SINCE The second world war, medical science has progressed into a stage where competitive medications are around for treat the identical ailment in different people. This is not almost brands (which is a trade issue) but generic drugs (which is a scientific issue). On this report, we shall look at the various factors that decide selecting a certain drug.
Safety: The subsequent sub-criteria has to be considered under the criterion of safety:
* Acute therapeutic index: If your patient’s condition is acute, how effective is really a particular drug regardless of whether it has certain side-effects so long as the acuteness from the condition is lowered? Example: narcotic pain-killers work well in healing pain but come with the possible side-effect of addiction.
* Long-term safety: medication could be safe in short-term treatment, so how safe it’s in long-term treatment? Example: antibiotics are acceptable in short-term treatment, but can have undesirable effects in the case of prolonged use.
* Drug-drug interaction risk: Medicine is chemicals, and a lot of chemicals react to develop a different chemical, that have an effect which could harm the sufferer or aggravate his/her condition. Example: A tricyclic anti-depressant and alcohol interact to generate a new condition that warrants separate treatment.
Drug-drug interaction risk is of two sorts:
· Pharmacokinetic: In this type of drug-drug interaction, two drugs, independent of one another, have certain effects one or higher body processes (e.g., metabolism) that affects the performance from the other. Example: Darvocet-N (propoxyphene and acetaminophen) inhibits the act of a liver enzyme that Lexapro (escitalopram) is determined by because of its metabolism. This makes more the side-effects of Lexapro.
· Pharmacodynamic: Here, a couple of drugs actually produce the same impact on the identical organ, thus increasing the total, added effect. Example: Lexapro has certain side-effects such as drowsiness and fatigue. Darvocet-N also acts similarly about the brain. Thus, the side-effects of the prescription medication is more intense.

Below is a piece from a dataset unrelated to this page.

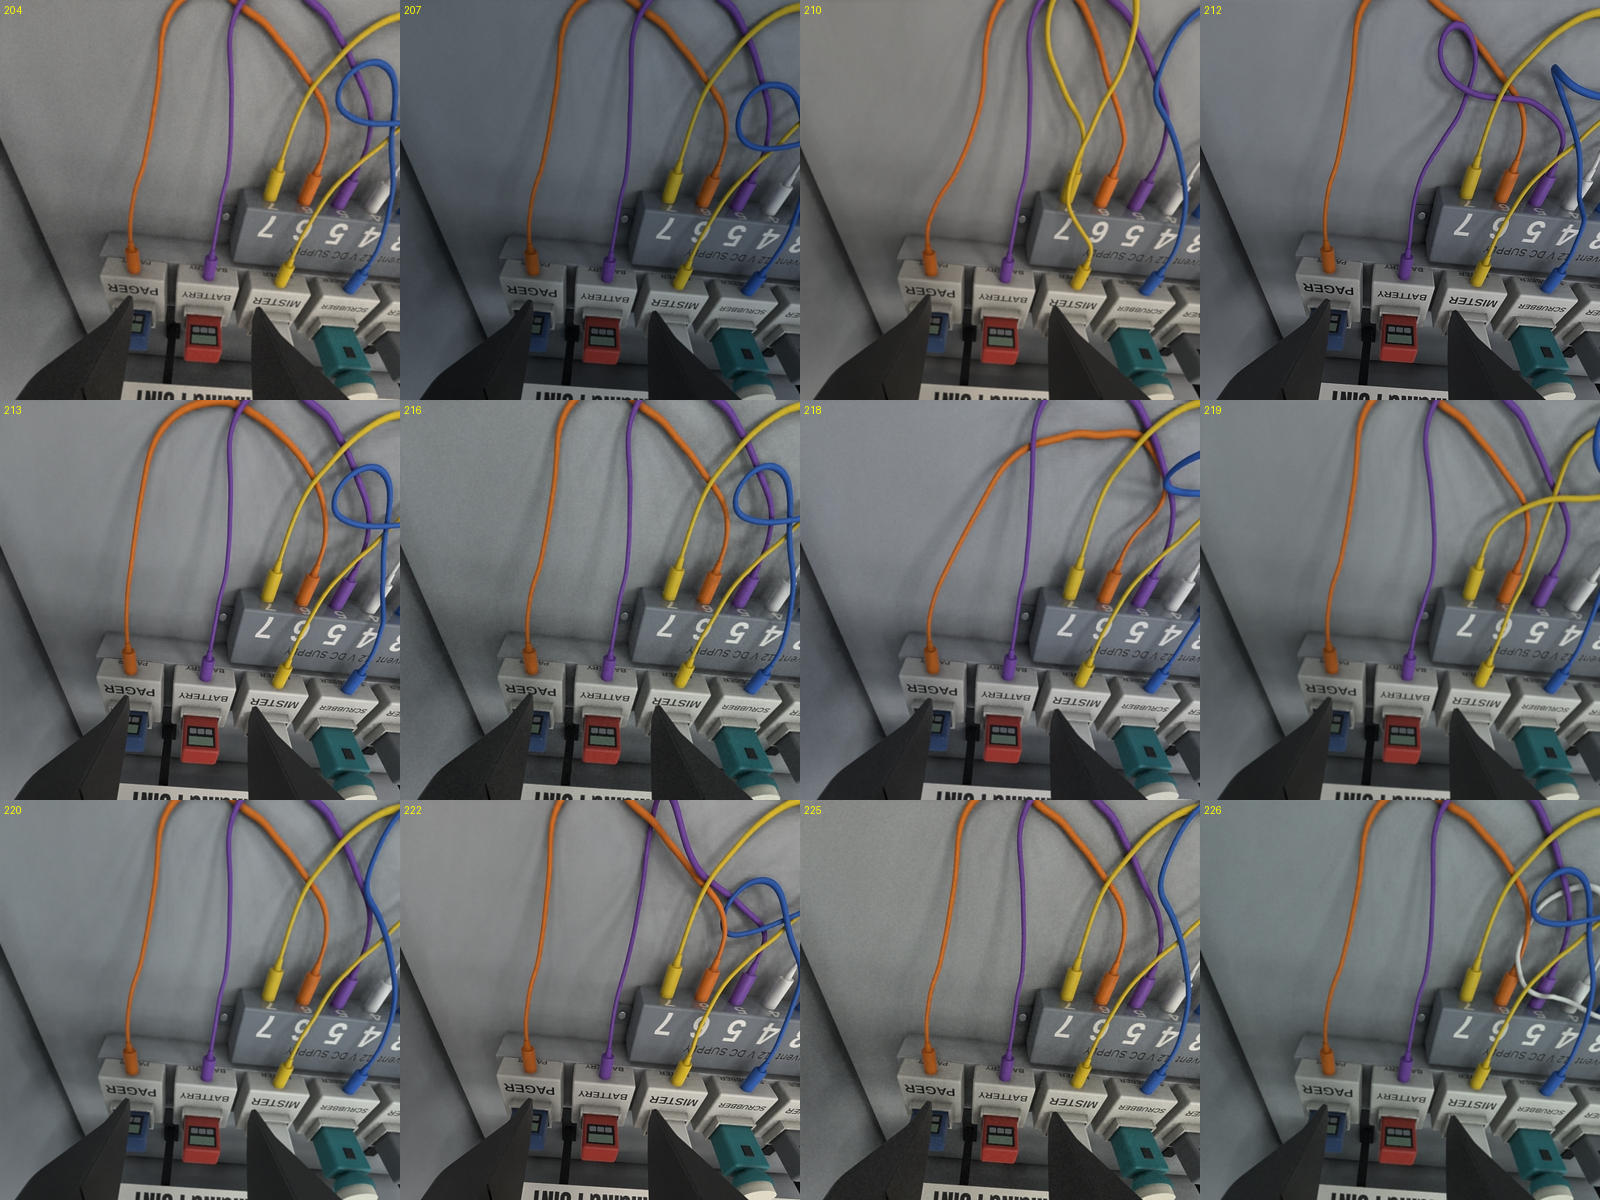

Tolerability: A medicine could be effective and not tolerable by all patients. Example: Allergies to particular drugs in certain people. Short-term and long-term tolerability have to be looked at. Efficacy: A medicine isn’t equally great at all patients. As an example, some patients with depression or panic attacks experience relief from escitalopram, but there are lots of that don’t, who therefore have to be prescribed another anti-depressant. The pace of start of therapeutic action is a vital the answer to be considered too.
Cost: Cost does not mean the cost of acquisition of a particular medicine alone. It should also cover the cost of management of a complication which could arise by using another drug. Example: In the individual that insists on taking alcohol yet needs to be treated for depression is generally administered an SSRI drug since these drugs don’t potentiate the end results of alcohol, whereas another band of anti-depressants (such as tricyclics) could cause a fresh overuse injury in such patients, which will require a various and expensive treatment. Therefore, it’s easier to prescribe the more expensive escitalopram instead of a cheaper tricyclic in this patients.
Simplicity of treatment: The easiest mode of administration is preferred. If you find an alternative between a shot and oral administration, rogues is preferred if your efficacy of the modes is analogous. Or, local application is preferred to the oral route where possible; e.g., antibiotic management of eye infections. Dosage and frequency of administration too are a key point to make a decision simple treatment.